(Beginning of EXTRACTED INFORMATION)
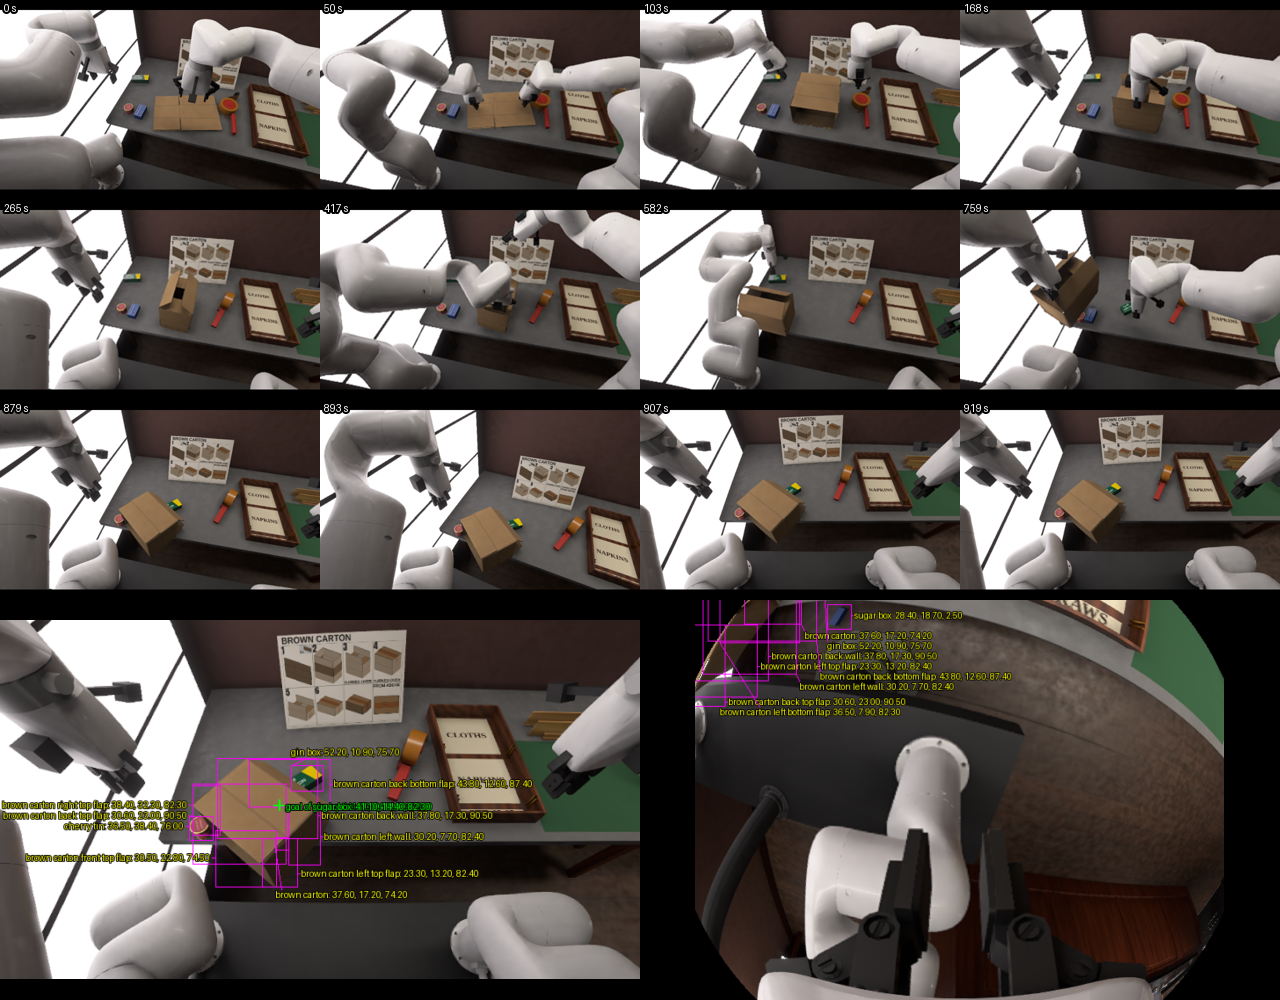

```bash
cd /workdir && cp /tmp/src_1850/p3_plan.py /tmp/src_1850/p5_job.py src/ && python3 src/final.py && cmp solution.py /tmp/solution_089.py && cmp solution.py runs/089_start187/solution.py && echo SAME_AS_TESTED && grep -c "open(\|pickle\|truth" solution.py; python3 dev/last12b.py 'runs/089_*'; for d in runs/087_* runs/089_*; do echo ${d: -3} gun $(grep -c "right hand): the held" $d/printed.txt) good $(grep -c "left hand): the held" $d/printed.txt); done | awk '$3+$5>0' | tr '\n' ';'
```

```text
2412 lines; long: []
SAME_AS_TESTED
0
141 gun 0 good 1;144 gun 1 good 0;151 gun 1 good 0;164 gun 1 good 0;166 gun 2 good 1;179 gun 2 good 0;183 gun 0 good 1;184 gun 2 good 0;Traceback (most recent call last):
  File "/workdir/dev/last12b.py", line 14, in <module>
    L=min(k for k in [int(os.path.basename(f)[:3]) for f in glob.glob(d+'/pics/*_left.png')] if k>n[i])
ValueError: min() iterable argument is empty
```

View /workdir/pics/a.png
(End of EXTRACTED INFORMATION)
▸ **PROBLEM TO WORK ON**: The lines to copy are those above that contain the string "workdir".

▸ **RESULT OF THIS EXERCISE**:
cd /workdir && cp /tmp/src_1850/p3_plan.py /tmp/src_1850/p5_job.py src/ && python3 src/final.py && cmp solution.py /tmp/solution_089.py && cmp solution.py runs/089_start187/solution.py && echo SAME_AS_TESTED && grep -c "open(\|pickle\|truth" solution.py; python3 dev/last12b.py 'runs/089_*'; for d in runs/087_* runs/089_*; do echo ${d: -3} gun $(grep -c "right hand): the held" $d/printed.txt) good $(grep -c "left hand): the held" $d/printed.txt); done | awk '$3+$5>0' | tr '\n' ';'
  File "/workdir/dev/last12b.py", line 14, in <module>
View /workdir/pics/a.png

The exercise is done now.